After initial priming with an antigen (Ag)-experienced Dendritic cell (DC), Ag-specific T Helper (Th) cells are clonally selected and expand drastically. These events result in the development of effector Th cells with a variety of functions determined by the quality and context of Ag priming. Follicular helper T (Tfh) cells are considered as the critical regulators of the B cell response. Until recently, Tfh cells were considered fully differentiated cells prone to apoptosis once the germinal center (GC) reaction resolved. However, we obtained compelling evidence that effector TFH cells become memory Tfh cells that remain in draining lymphoid tissue. Recent evidence suggest that effector TFH cells constitute a distinct lineage of Th cells with unique developmental program mediated by IL-21and ICOS engagement and regulated by the transcription factor Bcl-6. Our first objective was to assess the genetic program imprinted in TFH cells by unique transcription factor(s), the role of cytokines or co-stimulatory signals and the impact of the inflammatory context in controlling TFH differentation in vivo. In our second objective, we addressed study the mechanisms that underpin memory TFHcell organization at the cellular and molecular level and more precisely, how pMHCII impact the basis of memory TFH cell reservoir, maintenance and organization and how one can modulate this pool of memory cells.
Work performed
All the studies concerning this proposal were performed using mouse models. In order to get insights into the difficult facets of T-dependent B cell responses after protein immunization, we developed Ag models that allow the tracking by Flow cytometry and microscopy of Ag-specific Th cells, Ag-specific B cells and Ag-presenting cells in wild-type non modified animals.
Main results
We found that adjuvantation with CpG, the Toll-like Receptor 9 agonist, increased the differentiation of Tfh cells without changing the overall magnitude of the T cell response.

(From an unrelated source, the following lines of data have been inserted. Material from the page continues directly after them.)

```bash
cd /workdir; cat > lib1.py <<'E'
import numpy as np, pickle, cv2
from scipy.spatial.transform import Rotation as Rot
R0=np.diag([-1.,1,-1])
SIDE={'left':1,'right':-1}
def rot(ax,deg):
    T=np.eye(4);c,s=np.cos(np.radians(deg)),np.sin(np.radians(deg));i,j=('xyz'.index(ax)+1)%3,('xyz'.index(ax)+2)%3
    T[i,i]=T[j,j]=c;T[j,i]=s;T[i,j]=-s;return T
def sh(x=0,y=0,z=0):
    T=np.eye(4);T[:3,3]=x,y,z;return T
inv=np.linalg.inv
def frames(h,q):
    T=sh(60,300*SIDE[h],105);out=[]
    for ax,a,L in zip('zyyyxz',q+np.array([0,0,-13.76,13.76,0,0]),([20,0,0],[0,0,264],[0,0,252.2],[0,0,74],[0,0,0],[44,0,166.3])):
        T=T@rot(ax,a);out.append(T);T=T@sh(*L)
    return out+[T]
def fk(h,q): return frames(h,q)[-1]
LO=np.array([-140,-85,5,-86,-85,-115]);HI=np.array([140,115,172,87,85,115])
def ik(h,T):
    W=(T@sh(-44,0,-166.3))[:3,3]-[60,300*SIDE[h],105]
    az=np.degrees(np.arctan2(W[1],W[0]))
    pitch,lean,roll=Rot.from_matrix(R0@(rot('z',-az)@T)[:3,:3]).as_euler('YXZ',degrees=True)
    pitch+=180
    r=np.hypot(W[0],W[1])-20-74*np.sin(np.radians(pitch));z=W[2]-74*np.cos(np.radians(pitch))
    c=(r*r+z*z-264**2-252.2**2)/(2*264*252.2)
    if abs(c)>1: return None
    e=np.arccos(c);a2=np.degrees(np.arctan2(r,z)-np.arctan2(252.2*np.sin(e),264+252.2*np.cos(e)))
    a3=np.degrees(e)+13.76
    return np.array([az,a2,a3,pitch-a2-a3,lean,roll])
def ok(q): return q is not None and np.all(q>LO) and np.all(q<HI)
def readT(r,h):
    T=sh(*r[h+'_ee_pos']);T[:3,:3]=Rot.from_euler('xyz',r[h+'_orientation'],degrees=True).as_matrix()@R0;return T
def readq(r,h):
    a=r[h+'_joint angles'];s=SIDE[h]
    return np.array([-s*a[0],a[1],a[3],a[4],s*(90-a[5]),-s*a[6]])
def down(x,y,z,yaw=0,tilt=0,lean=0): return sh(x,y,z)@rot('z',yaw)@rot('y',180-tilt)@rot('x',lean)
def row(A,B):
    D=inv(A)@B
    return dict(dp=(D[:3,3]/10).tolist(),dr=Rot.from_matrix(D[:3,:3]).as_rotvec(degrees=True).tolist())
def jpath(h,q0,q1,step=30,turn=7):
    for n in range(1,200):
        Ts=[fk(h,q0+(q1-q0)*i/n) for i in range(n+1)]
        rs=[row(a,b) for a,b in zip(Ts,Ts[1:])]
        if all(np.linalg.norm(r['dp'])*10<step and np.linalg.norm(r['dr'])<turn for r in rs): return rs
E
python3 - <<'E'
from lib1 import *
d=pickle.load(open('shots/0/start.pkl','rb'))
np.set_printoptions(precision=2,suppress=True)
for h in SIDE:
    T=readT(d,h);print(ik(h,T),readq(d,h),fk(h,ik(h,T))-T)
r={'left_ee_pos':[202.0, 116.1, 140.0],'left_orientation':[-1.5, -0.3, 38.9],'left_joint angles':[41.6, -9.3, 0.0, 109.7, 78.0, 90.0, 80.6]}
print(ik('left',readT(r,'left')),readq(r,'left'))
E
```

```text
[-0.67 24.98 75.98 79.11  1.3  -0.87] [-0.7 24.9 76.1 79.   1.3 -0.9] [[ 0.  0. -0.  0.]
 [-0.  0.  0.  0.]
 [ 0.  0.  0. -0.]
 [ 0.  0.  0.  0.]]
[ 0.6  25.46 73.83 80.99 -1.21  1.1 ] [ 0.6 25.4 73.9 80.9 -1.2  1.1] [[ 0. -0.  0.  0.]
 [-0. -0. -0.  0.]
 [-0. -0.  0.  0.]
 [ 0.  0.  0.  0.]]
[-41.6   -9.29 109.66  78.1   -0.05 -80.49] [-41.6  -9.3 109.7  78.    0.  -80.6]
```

This phenomenon correlated with an enhancement of the GC reaction and memory B cells. We comprehensively demonstrated that, in addition to conventional DC that mediated the classical Tfh differentiation pathway, monocyte-derived DC (moDC) orchestrated this enhancing effect as an alternative pathway through Ag presentation and IL-6 secretion. Furthermore, we showed that BCR affinity regulated B cell fate through the regulation of the expression of co-stimulatory molecules important for the crosstalk between Ag-primed B cells and TFH cells. Finally, we assessed the diversity of memory TFH cell subsets as well as their cellular interactions with memory B cells and found that circulating memory TFH cells largely emerged from the pool of the local ones.
Expected Results
By getting fundamental aspects on how effector TFH cells and memory TFH cells develop and how their crosstalk with B cells impact memory B cell formation we have more informations into these complicated mechanisms that would permit to manipulate them either in physiological conditions (vaccine) or in pathological conditions such as certain lymphoma or antibody-mediated autoimmune diseases.